COLOMBIA EN GUERRA
De acuerdo con la información procedente de Colombia, los enfrentamientos entre el ejército y las Fuerzas Armadas Revolucionarias de Colombia (FARC), lejos de menguar, se han intensificado en las últimas horas, luego de que, el jueves pasado, los insurgentes de esa organización lanzaron un ataque contra posiciones militares en el municipio de Gutiérrez -departamento de Cundinamarca, a pocos kilómetros de Santafé de Bogotá- en el que causaron casi 40 bajas a los uniformados. En los días subsecuentes, las FARC han atacado un número indeterminado de objetivos militares y 23 estaciones de policía, con un saldo de 19 agentes muertos y 32 heridos, de acuerdo con datos oficiales. El gobierno, por su parte, asegura haber causado 202 bajas a los rebeldes y admite otras 23 entre sus filas. Por lo demás, el gobierno mantiene el toque de queda en 10 de los 32 departamentos del país y en diversas poblaciones cercanas a la capital.

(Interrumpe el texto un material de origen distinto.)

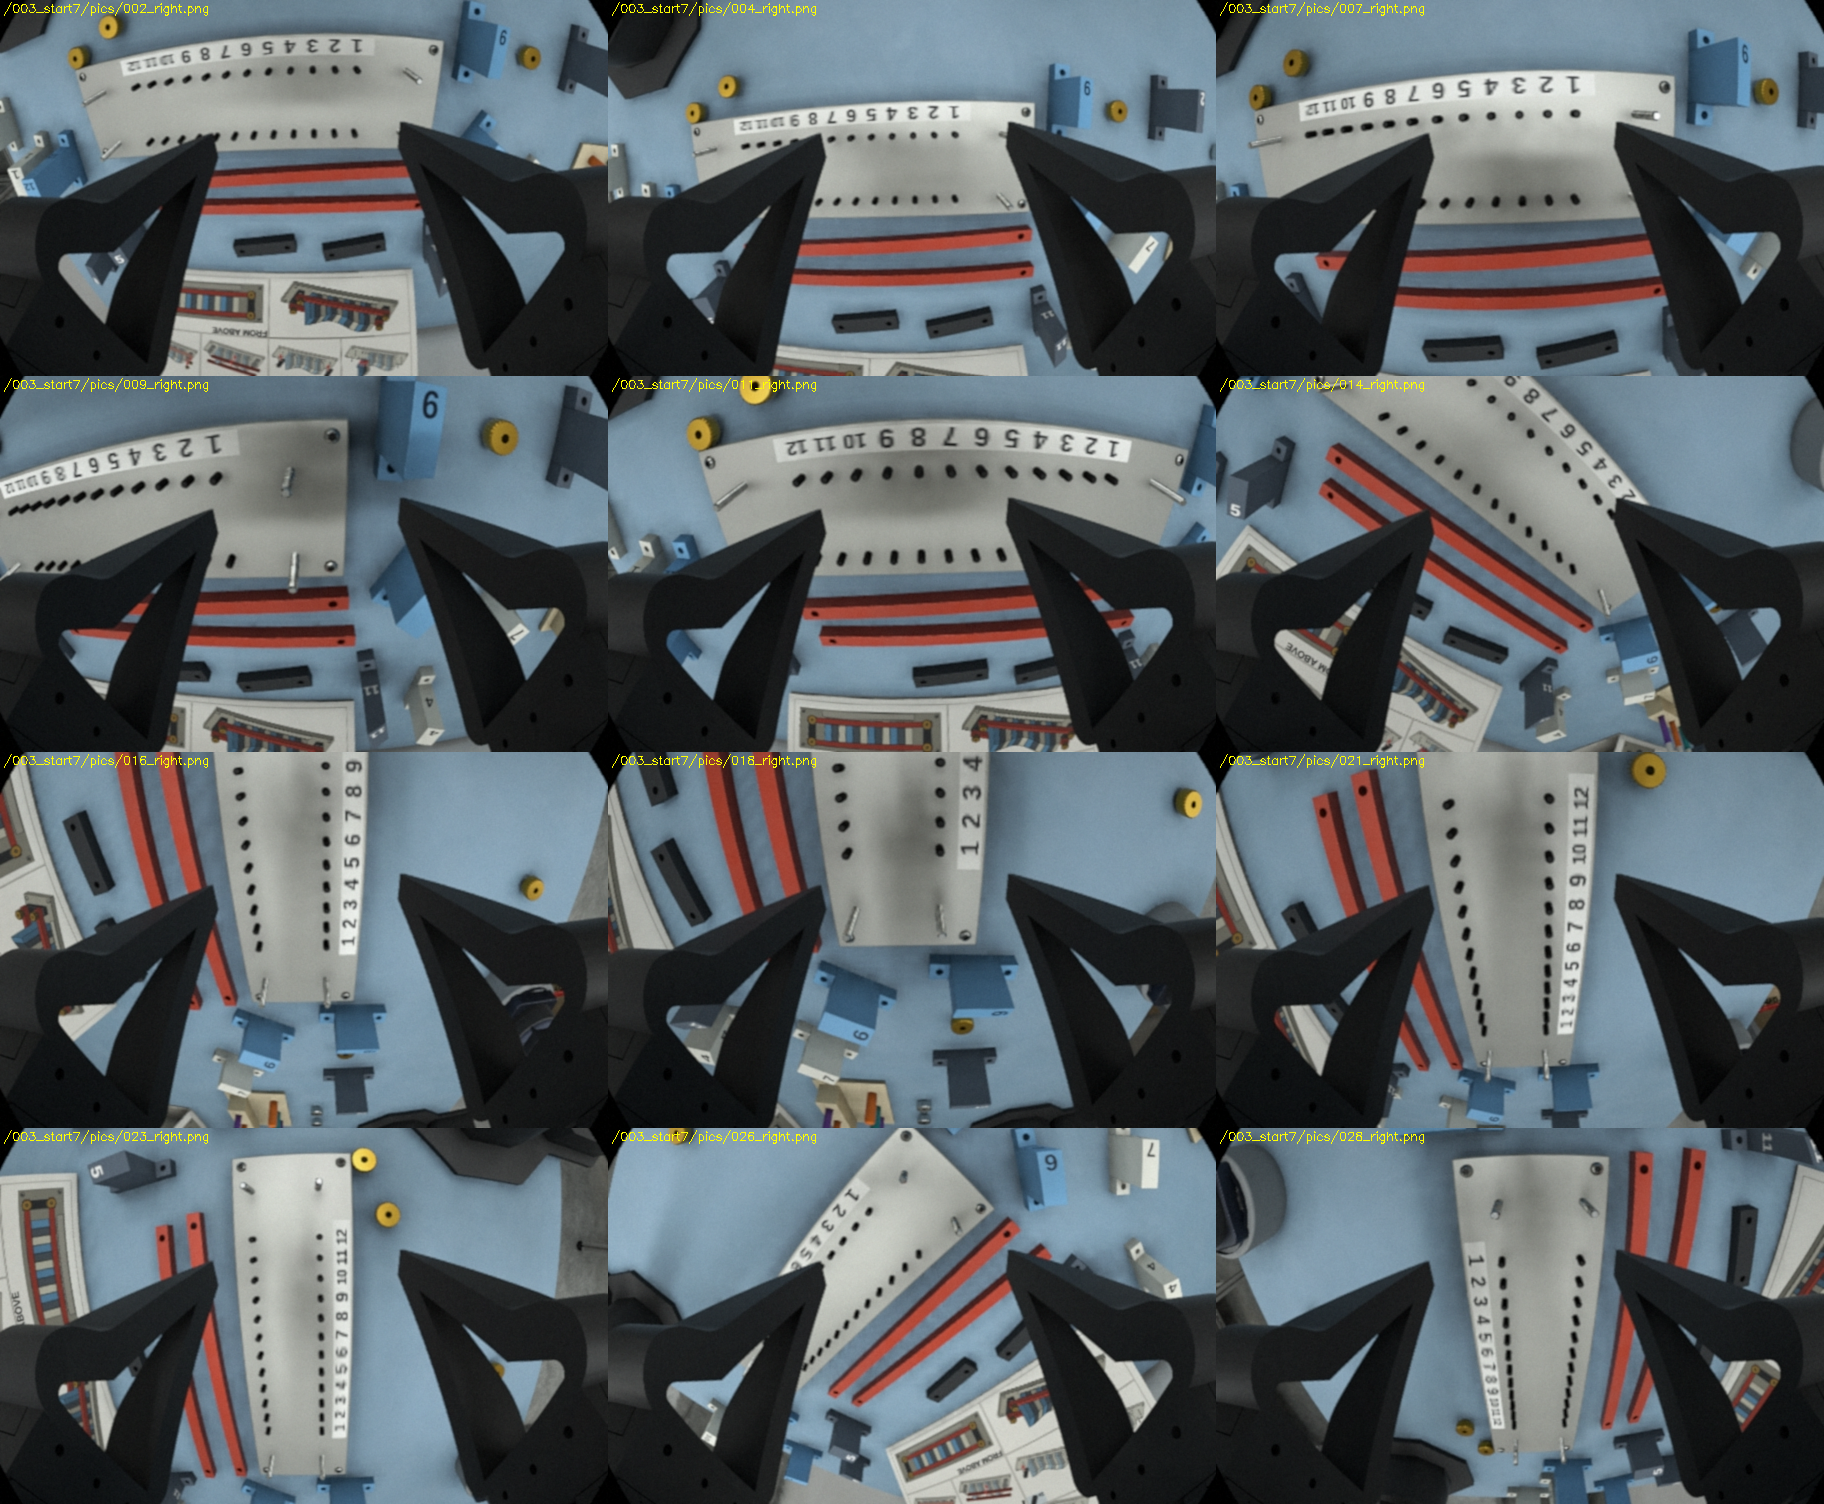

La intensidad, la extensión y la frecuencia de los combates, el elevado número de muertos y los medios bélicos empeñados -algunas agencias hablan de la utilización, por parte de los guerrilleros, de tractores convertidos en tanques- obligan a reconocer que Colombia enfrenta una guerra en forma, con todas las consecuencias políticas, jurídicas, sociales y humanas que ello implica, tanto para esa nación como para los países latinoamericanos en su conjunto.
Tal circunstancia obliga a revisar concepciones políticas y sociales que parecían definitivamente arraigadas una vez superadas las dictaduras militares en el cono sur y tras la desactivación de las guerras internas de Centroamérica. A seis meses del 2000, Latinoamérica se encuentra con la evidencia de que las rebeliones armadas distan de ser una imposibilidad y que el establecimiento de regímenes democráticos formales no elimina, por sí mismo, el peligro de la guerra civil ni sus causas profundas.
Tras el fin del conflicto Este-Oeste, el colapso del marxismo y el abandono, por parte de Cuba, de su apoyo a las organizaciones guerrilleras del hemisferio, la única explicación posible para la sobrevivencia y el crecimiento de movimientos insurgentes de gran escala y con enorme poder de fuego, como el colombiano, reside en la persistencia de las ancestrales estructuras oligárquicas que ha padecido la región y que hoy se visten de ropajes modernos, tecnocráticos y hasta democráticos, pero que siguen siendo productoras de desigualdad e injusticia sociales, de marginación y miseria, de corrupción y descomposición nacional.
Ciertamente, en el preocupante escenario colombiano confluyen muchos otros factores, empezando por el auge del narcotráfico y la delincuencia en general. Pero ello no basta para desvirtuar el arraigo, el poder regional y la capacidad ofensiva logrados, a lo largo de tres décadas, por los grupos insurgentes.
Paradójicamente, en Colombia la guerra es tan evidente como inviable. Por muchas razones, en el actual contexto nacional e internacional no es imaginable que las FARC pudieran tomar el poder al estilo de los rebeldes cubanos en 1959 o de los sandinistas nicaragüenses 20 años más tarde; por su parte, el gobierno carece de la capacidad para aplastar y erradicar a las organizaciones guerrilleras. La escalada militar sólo conduce a un baño de sangre obligadamente estéril.
El presidente Andrés Pastrana lo ha comprendido así, y ha emprendido, en consecuencia, una política de pacificación sin precedente, y ejemplar por la voluntad política empeñada. Su determinación de negociar con la guerrilla lo ha llevado, incluso, a enfrentar peligrosos conatos de insubordinación por parte de los mandos militares.
Cabe esperar, por el bien de los colombianos y de los latinoamericanos, que la voluntad de paz logre imponerse a la violencia y que esa nación consiga, por la vía del diálogo, las transformaciones sociales que garanticen una paz estable y un desarrollo económico sólido.